Der Antrag auf Zulassung der Berufung wäre unzulässig. Die einmonatige Frist für einen formgerecht durch einen Prozessbevollmächtigten anzubringenden Antrag auf Zulassung der Berufung (vgl. § 124a Abs. 4 Satz 1 und § 67 Abs. 4 i. V. m. Abs. 2 VwGO) ist mittlerweile verstrichen. Das mit einer ordnungsgemäßen Rechtsmittelbelehrung versehene erstinstanzliche Urteil wurde dem Kläger am 1.8.2017 zugestellt. Die Antragsfrist endete danach mit Ablauf des 1.9.2017. Wiedereinsetzung in die versäumte Frist nach § 60 Abs. 1 VwGO kann dem Kläger nicht gewährt werden, weil die Voraussetzungen dafür nicht vorliegen. Zwar ist einem Rechtsschutzsuchenden grundsätzlich Wiedereinsetzung in den vorigen Stand zu gewähren, wenn ihm wegen seiner Mittellosigkeit die fristgerechte Einlegung eines Rechtsmittels in der nach § 67 Abs. 4 VwGO vorgeschriebenen Form durch einen Prozessbevollmächtigten nicht zuzumuten ist. Dies setzt aber voraus, dass der Rechtsschutzsuchende bis zum Ablauf der Rechtsmittelfrist ein vollständiges Prozesskostenhilfegesuch eingereicht hat. Dazu gehört insbesondere die gemäß § 166 VwGO i. V. m. § 117 ZPO auf dem eingeführten Vordruck abzugebende Erklärung über die persönlichen und wirtschaftlichen Verhältnisse.
Vgl. BVerwG, Beschluss vom 28.1.2004 ‑ 6 PKH 15.03 ‑, DÖV 2004, 537 = juris, Rn. 5.
Daran fehlt es hier. Die im vorangegangenen Eilverfahren vorgelegten Unterlagen, auf die der Kläger im Übrigen nicht einmal Bezug genommen hat, sind schon aufgrund ihres Alters ersichtlich ungeeignet, seine Bedürftigkeit im Zeitpunkt der gerichtlichen Entscheidung zu belegen.
Vgl. zu den Anforderungen im Einzelnen BVerfG, Beschluss vom 14.10.2003 – 1 BvR 901/03 –, NVwZ 2004, 334 = juris, Rn. 16-20; BGH, Beschluss vom 12.6.2001 – XI ZR 161/01 –, BGHZ 148, 66 = juris, Rn. 5 f.; OLG Bamberg, Beschluss vom 7.4.2000 – 7 WF 54/00 –, FamRZ 2001, 628 = juris, Rn. 6.
Auch auf den gerichtlichen Hinweis in der Verfügung vom 31.8.2017 hat der Kläger die erforderlichen aktuellen Unterlagen, insbesondere die ihm übersandte Formularerklärung, nicht eingereicht.
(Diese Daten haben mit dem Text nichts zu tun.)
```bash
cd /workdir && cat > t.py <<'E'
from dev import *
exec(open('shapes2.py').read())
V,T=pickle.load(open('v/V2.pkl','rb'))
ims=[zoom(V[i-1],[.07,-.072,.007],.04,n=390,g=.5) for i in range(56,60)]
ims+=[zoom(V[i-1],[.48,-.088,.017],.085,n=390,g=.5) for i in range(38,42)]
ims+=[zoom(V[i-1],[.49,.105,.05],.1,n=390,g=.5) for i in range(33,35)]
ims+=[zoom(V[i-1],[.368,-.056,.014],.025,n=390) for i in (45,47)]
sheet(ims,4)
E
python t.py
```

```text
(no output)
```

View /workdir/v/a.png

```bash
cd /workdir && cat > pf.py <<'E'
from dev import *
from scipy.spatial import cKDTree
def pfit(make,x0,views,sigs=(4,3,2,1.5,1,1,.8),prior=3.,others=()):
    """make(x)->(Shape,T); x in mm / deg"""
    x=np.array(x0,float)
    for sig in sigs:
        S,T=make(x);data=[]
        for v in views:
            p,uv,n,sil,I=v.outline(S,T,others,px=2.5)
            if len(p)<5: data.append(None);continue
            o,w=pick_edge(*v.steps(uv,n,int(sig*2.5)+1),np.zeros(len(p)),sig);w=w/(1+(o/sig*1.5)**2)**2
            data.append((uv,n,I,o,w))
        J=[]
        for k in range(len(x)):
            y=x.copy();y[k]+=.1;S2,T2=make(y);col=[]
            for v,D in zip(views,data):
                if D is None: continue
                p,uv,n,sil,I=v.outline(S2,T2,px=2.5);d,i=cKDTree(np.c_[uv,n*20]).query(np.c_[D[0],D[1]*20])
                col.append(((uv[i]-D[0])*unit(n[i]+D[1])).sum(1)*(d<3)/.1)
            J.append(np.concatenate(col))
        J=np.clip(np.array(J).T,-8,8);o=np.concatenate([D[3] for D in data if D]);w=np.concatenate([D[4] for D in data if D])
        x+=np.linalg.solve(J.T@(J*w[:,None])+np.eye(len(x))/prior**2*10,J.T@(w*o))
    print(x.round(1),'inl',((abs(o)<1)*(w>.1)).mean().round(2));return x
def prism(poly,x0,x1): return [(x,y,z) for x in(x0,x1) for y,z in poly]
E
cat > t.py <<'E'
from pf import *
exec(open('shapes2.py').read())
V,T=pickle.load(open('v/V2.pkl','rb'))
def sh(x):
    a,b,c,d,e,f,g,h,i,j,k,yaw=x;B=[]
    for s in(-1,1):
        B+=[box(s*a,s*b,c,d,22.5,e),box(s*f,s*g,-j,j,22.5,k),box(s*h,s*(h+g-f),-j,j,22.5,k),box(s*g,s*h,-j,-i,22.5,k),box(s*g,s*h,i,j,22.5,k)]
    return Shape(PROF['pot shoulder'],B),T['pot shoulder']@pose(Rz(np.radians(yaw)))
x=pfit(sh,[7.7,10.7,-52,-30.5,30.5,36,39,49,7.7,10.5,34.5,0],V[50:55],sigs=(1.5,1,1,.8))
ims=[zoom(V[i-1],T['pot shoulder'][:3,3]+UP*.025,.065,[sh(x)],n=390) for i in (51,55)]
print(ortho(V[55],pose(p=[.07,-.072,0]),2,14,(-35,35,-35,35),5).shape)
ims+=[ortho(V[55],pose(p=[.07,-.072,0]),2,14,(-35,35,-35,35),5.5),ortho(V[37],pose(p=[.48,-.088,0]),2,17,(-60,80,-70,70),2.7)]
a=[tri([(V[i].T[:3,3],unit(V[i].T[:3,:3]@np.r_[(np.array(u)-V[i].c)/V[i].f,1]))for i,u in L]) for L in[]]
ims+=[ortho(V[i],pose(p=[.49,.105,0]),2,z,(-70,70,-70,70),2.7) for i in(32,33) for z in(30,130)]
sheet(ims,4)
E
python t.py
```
Der Antrag auf Bewilligung von Prozesskostenhilfe für eine Beschwerde des Klägers gegen den Beschluss des Verwaltungsgerichts Köln vom 5.7.2017 hat schon deshalb keinen Erfolg, weil hilfefähige Prozessführung im Sinne des § 114 ZPO nur das eigentliche Streitverfahren und nicht das PKH-Verfahren sein kann.
Vgl. OVG NRW, Beschluss vom 4.3.2016 – 4 E 1156/15 –, juris, Rn. 1 f., m. w. N.
In der Folge kommt auch die beantragte Beiordnung eines Rechtsanwalts nach § 121 ZPO nicht in Betracht.
Der Beschluss ist unanfechtbar (§ 152 Abs. 1 VwGO).